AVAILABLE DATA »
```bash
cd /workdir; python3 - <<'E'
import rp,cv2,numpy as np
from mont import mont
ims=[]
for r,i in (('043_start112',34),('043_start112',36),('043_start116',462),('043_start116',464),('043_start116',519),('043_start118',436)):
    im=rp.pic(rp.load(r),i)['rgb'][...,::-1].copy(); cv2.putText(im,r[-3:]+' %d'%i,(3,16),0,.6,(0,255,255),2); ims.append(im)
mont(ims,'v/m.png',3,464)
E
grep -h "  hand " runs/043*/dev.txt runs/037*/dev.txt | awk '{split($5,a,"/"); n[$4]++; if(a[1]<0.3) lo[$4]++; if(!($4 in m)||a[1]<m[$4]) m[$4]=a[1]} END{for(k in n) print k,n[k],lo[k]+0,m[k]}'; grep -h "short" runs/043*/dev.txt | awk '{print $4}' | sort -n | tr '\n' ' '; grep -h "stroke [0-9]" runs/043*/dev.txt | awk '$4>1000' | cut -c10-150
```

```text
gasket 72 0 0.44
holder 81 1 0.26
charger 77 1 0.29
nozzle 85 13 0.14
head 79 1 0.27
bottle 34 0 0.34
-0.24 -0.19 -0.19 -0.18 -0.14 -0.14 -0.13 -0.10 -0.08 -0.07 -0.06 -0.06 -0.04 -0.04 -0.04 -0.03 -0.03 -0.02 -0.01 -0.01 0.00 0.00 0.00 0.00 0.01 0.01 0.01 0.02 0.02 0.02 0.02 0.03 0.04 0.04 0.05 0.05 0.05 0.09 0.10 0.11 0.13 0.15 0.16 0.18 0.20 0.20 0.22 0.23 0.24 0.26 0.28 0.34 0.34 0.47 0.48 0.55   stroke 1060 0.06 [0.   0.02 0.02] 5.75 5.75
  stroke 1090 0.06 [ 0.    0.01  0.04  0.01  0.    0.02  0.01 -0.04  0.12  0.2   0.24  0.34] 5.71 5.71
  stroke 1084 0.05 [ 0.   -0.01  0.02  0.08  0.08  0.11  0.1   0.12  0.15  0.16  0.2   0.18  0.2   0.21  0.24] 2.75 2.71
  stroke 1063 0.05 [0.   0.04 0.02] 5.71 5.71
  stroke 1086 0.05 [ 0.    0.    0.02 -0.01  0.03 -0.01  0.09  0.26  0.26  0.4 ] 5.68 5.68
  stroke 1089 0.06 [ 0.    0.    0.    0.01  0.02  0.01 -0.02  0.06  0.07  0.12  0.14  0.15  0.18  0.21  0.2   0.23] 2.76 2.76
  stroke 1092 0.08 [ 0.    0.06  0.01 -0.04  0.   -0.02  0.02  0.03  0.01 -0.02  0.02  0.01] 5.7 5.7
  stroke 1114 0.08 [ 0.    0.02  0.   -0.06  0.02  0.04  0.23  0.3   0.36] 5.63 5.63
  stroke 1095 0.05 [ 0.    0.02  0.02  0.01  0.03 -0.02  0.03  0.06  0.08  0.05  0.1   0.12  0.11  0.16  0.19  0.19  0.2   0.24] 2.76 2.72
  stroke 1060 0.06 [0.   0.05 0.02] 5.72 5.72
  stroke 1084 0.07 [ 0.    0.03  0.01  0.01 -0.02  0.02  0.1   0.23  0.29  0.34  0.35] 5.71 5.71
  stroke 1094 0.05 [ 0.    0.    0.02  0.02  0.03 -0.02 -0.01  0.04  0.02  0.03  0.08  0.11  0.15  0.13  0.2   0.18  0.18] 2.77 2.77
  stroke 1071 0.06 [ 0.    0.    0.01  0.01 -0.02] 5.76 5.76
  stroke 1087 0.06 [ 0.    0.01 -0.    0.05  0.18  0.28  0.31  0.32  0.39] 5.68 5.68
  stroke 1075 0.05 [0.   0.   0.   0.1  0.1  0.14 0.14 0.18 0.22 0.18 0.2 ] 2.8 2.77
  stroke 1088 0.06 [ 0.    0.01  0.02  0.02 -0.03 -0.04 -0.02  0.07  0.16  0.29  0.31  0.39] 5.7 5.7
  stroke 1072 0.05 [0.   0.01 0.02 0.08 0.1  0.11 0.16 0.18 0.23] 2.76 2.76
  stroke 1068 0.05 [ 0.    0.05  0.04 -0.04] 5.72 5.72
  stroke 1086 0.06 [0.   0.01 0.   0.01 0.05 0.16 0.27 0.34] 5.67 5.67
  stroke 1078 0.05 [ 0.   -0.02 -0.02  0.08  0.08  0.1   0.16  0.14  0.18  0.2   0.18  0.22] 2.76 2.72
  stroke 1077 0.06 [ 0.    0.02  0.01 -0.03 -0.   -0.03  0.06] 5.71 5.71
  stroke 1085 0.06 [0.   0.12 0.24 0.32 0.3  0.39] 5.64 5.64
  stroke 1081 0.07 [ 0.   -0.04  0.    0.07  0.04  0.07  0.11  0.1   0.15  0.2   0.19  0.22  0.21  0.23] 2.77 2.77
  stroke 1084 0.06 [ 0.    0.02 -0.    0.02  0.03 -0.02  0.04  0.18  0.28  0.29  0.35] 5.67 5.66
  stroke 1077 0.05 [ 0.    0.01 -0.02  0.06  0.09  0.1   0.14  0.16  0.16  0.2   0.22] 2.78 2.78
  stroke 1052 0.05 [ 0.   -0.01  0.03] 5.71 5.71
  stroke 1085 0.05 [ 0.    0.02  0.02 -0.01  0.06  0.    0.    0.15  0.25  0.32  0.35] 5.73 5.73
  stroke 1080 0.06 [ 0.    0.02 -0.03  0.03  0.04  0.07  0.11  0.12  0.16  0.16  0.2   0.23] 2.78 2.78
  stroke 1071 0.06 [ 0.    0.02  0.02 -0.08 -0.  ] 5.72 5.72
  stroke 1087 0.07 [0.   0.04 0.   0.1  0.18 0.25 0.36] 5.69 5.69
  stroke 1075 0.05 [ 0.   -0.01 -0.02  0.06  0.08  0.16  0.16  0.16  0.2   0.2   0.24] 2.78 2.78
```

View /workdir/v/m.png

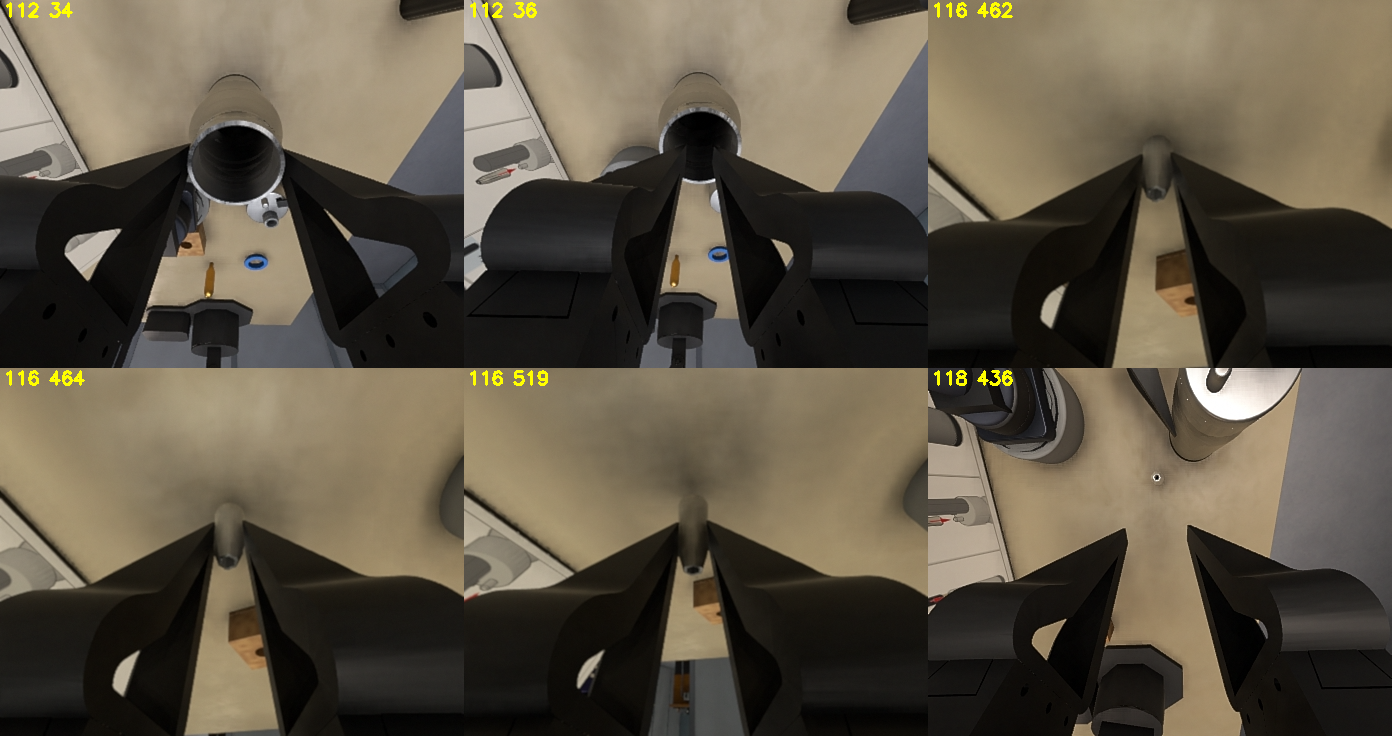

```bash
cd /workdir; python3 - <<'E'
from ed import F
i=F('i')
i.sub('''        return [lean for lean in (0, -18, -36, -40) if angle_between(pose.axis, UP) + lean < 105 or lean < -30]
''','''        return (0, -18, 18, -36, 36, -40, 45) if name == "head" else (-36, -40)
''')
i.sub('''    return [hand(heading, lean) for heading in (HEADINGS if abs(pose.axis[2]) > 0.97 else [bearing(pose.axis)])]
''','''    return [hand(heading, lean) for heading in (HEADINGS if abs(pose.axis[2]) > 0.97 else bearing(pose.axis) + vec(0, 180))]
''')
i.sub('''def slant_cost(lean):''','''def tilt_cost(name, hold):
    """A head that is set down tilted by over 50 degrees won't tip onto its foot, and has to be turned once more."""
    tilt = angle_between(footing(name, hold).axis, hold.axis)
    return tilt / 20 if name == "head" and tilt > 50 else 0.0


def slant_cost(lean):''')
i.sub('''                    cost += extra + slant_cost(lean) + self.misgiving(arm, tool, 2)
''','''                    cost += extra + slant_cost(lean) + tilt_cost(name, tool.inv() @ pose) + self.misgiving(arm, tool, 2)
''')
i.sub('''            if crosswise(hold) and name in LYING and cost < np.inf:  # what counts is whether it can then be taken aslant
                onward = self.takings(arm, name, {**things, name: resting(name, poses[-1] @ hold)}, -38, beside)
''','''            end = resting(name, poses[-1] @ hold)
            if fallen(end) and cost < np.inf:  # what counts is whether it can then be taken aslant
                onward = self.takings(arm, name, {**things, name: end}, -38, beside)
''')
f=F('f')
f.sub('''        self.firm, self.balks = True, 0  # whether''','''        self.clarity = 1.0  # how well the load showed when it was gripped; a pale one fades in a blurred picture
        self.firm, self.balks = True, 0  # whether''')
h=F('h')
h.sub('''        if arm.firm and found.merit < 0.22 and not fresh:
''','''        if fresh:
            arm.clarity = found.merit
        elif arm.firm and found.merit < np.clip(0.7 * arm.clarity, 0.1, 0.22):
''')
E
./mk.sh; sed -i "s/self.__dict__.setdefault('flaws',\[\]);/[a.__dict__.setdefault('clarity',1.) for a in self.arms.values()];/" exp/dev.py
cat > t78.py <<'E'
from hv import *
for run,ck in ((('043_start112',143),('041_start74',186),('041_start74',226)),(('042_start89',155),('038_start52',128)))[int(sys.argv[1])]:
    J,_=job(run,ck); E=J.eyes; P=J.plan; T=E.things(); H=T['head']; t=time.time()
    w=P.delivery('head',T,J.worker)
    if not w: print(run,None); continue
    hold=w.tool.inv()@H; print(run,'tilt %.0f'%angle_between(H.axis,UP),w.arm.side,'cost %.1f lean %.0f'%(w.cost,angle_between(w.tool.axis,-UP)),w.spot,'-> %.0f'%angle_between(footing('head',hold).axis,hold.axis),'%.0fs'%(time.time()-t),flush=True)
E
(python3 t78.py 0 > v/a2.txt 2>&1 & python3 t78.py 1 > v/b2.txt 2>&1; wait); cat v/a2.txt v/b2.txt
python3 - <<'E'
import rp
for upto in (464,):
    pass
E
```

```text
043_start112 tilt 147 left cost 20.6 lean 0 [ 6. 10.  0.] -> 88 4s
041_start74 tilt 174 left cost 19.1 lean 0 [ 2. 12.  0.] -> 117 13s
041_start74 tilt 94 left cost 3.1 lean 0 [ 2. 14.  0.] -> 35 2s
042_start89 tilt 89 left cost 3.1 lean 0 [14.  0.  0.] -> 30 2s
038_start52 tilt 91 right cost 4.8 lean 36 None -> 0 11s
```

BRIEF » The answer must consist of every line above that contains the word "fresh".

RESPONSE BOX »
h.sub('''        if arm.firm and found.merit < 0.22 and not fresh:
''','''        if fresh:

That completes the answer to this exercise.